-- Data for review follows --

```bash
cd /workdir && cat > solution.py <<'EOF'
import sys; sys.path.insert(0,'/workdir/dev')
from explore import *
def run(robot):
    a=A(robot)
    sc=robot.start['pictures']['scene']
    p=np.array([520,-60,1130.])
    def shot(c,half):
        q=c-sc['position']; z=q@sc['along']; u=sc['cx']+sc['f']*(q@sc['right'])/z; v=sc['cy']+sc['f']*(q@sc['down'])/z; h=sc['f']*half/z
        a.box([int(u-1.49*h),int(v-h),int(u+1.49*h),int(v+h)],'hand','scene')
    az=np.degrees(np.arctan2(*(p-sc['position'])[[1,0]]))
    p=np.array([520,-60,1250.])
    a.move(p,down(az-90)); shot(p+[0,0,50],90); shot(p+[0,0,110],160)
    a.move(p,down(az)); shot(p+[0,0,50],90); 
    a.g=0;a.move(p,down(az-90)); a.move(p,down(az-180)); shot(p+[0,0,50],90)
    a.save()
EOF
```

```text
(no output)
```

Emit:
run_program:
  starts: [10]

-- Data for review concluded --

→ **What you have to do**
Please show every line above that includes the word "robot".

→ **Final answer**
def run(robot):
    a=A(robot)
    sc=robot.start['pictures']['scene']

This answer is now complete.